Soroti Ketimpangan Gender Daha Tua, Agung Atu: Perempuan Bali Harus Berpendidikan Tinggi
Doktor Anak Agung Istri Ari Atu Dewi, Sh., Mh., adalah seorang dosen di Fakultas Hukum, Universitas Udayana, Bali.
Penulis: Noviana Windri | Editor: Ady Sucipto
TRIBUN-BALI.COM, GIANYAR - Doktor Anak Agung Istri Ari Atu Dewi, Sh., Mh., adalah seorang dosen di Fakultas Hukum, Universitas Udayana, Bali.
Perempuan yang kini berusia 43 tahun ini pernah meraih predikat dosen terbaik pada tahun 2017 dan menekuni bidang kearifan lokal, isu-isu perempuan, dan isu hukum.
Saat ini, Gung Atu, sapaan lengkapnya tengah menyoroti dan memperjuangkan ketimpangan gender pada perempuan Daha Tua atau perawan tua.
Daha tua atau perawan tua merupakan salah satu status untuk seorang perempuan yang belum menikah yang ada pada masyarakat ada yang di Bali.
Baca: Mahasiswa Undiknas Bisa Lulus tanpa Skripsi, Ini Syaratnya
Umumnya, status ini baru disematkan pada wanita Bali yang berumur di atas 50 tahun.
Dijelaskannya, alasannya tertarik untuk memperjuangkan ketimpangan gender pada perempuan daha tua karena dirasa para daha tua menghadapi banyak problematika.

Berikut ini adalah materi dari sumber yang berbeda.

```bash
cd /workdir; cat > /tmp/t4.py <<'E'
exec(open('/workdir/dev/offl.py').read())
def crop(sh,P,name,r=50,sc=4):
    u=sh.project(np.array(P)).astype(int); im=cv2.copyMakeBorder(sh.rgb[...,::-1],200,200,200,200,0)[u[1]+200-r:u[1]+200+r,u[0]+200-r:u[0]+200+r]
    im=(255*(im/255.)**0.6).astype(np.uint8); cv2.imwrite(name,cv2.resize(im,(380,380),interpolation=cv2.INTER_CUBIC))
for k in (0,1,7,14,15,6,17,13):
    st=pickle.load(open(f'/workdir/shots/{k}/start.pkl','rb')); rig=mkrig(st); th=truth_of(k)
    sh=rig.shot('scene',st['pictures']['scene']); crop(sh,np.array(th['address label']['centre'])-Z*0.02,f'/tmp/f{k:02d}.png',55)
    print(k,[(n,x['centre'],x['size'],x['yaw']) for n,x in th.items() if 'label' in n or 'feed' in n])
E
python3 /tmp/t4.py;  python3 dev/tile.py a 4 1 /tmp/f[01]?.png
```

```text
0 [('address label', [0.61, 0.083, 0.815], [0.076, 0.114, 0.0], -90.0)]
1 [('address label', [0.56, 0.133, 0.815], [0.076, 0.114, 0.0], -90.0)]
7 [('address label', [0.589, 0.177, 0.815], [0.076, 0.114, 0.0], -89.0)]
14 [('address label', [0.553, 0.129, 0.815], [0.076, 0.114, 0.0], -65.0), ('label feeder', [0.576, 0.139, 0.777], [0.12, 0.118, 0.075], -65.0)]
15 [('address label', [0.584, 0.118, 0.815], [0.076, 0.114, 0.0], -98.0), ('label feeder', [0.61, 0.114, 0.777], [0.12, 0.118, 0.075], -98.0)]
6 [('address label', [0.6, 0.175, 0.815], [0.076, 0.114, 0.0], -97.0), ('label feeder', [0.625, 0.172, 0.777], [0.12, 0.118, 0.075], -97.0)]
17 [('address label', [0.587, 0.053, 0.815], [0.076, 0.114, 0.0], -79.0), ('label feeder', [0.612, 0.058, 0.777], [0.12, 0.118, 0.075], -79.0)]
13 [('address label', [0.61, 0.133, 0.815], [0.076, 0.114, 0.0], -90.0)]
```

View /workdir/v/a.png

Mulai dari kekerasan ekonomi, beban ganda, diskriminasi politik keluarga, stigma negatif, dan kekerasan sosial.
"Ketika berbicara daha tua di Bali, karena berawal dari saya melihat secara empiris atau kenyataan. Saya ingin melihat bagaimana sebenarnya dalam konteks hukum itu berkaitan dengan keberadaannya di dalam sebuah keluarga," ucapnya saat ditemui Tribun Bali, Sabtu (18/5/2019).
Lebih lanjut, Agung Atu menjelaskan secara prinsip hukum adat Bali adalah daha tua adalah perempuan yang tidak kawin atau menikah, kalau konteks di rumah berhak mengelola hartanya.
Baca: Pernah Dilema Menentukan Perjalanan Hidup, Agung Atu Akhirnya Sukses dalam Bidang Akademis
Namun, menurutnya pada kenyataan seorang daha tua selalu dikesampingkan, dipinggirkan bahkan tidak pernah dilibatkan dalam urusan keluarga.
Bahkan mendapat beban ganda yang mengharuskan untuk tetap bekerja untuk menghidupi keluarganya.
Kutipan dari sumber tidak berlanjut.